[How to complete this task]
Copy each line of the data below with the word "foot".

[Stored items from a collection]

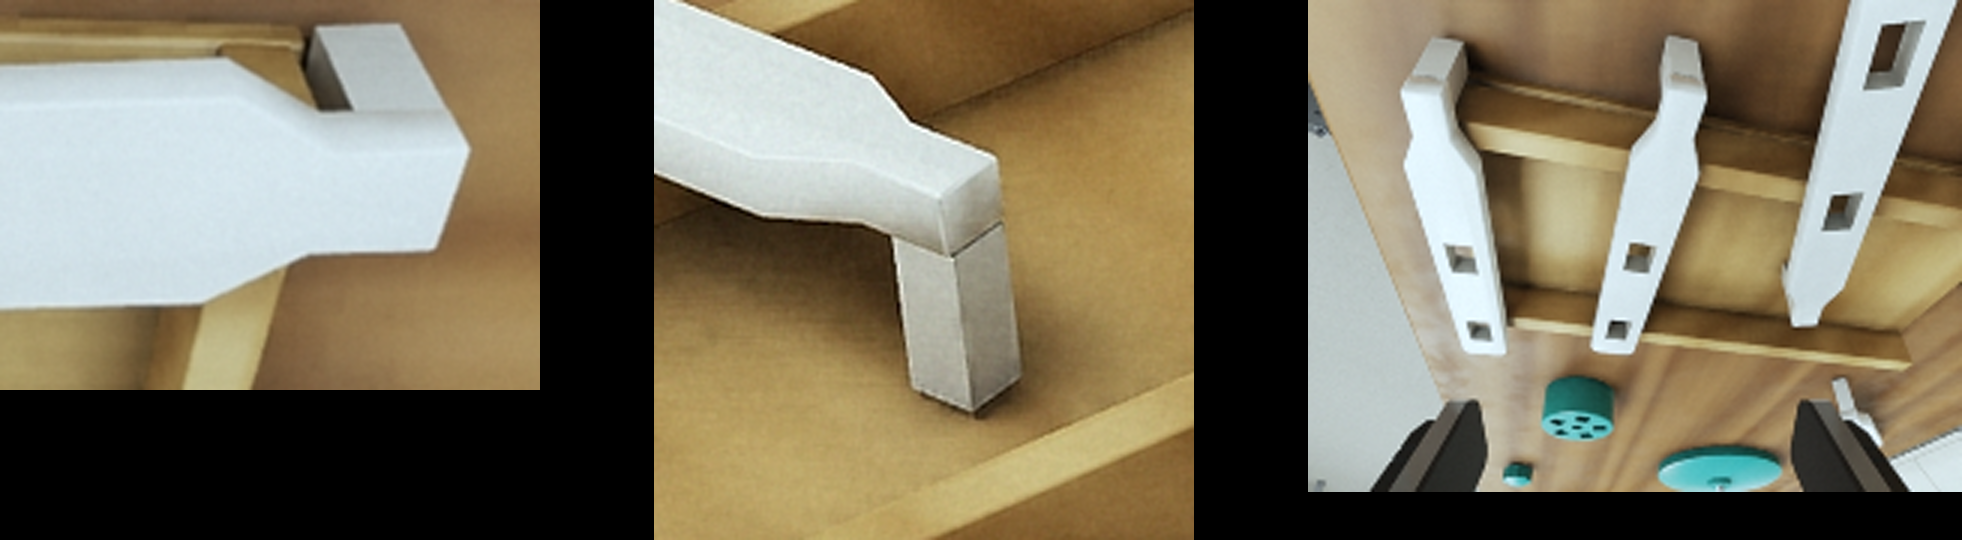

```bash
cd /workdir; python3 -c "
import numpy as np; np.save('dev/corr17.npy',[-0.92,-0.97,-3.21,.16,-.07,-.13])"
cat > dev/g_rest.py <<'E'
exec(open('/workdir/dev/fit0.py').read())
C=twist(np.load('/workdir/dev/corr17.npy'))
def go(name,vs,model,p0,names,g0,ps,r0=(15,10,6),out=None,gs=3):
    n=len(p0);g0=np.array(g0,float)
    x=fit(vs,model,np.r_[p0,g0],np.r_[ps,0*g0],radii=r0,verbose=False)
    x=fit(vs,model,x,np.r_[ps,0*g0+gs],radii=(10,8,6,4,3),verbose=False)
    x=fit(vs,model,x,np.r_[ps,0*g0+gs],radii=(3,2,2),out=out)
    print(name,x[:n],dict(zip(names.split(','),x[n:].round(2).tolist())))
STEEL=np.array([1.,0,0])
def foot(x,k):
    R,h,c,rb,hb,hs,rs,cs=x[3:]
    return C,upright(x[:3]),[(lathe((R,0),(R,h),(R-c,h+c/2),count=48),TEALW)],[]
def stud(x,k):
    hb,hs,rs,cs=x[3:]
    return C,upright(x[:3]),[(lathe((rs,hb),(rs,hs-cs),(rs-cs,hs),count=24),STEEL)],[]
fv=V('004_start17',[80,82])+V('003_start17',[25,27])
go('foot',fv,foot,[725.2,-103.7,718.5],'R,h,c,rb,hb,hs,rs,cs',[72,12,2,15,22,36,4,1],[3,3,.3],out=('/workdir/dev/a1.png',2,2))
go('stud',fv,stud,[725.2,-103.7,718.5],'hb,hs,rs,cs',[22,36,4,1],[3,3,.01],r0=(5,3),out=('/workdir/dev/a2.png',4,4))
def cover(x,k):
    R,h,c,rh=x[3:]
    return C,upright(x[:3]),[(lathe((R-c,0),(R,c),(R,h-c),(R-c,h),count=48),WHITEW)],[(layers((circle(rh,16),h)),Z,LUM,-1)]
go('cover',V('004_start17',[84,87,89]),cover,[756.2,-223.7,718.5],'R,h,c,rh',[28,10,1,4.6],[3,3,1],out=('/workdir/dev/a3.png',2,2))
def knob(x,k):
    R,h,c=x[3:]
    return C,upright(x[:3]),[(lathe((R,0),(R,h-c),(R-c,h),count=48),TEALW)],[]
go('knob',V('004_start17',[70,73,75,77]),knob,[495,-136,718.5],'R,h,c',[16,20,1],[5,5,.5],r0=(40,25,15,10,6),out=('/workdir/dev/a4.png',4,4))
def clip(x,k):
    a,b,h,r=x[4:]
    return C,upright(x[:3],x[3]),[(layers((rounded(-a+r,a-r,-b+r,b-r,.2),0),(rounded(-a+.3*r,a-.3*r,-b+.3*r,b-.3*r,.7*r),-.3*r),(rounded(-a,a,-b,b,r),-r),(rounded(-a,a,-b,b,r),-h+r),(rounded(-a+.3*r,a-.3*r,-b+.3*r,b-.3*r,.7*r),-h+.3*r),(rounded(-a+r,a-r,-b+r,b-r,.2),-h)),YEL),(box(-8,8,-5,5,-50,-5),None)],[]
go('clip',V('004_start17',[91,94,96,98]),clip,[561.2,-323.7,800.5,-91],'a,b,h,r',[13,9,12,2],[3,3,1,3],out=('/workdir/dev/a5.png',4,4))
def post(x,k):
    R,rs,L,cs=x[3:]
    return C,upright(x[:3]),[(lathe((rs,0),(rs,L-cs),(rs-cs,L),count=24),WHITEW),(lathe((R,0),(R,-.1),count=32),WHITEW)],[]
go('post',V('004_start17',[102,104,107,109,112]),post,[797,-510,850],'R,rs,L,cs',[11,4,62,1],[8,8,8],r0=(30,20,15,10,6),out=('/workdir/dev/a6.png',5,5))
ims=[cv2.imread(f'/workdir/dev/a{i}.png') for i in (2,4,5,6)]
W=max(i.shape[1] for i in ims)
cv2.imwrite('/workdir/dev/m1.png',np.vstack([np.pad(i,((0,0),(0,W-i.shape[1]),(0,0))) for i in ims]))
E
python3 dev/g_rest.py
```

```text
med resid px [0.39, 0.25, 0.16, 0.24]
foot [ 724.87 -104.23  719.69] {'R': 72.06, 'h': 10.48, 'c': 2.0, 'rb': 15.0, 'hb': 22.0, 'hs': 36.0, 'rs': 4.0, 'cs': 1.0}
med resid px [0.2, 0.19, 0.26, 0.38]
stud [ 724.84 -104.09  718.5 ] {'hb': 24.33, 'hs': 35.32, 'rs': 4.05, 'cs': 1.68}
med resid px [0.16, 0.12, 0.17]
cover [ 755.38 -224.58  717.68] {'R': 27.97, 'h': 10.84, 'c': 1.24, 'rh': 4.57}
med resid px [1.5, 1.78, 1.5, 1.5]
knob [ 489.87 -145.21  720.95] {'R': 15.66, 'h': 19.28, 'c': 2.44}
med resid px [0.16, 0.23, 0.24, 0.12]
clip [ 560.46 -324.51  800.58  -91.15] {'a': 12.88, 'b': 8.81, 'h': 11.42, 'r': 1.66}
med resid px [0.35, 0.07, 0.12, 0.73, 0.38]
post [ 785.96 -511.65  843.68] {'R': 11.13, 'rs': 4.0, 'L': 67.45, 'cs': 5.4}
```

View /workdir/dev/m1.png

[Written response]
def foot(x,k):
go('foot',fv,foot,[725.2,-103.7,718.5],'R,h,c,rb,hb,hs,rs,cs',[72,12,2,15,22,36,4,1],[3,3,.3],out=('/workdir/dev/a1.png',2,2))
foot [ 724.87 -104.23  719.69] {'R': 72.06, 'h': 10.48, 'c': 2.0, 'rb': 15.0, 'hb': 22.0, 'hs': 36.0, 'rs': 4.0, 'cs': 1.0}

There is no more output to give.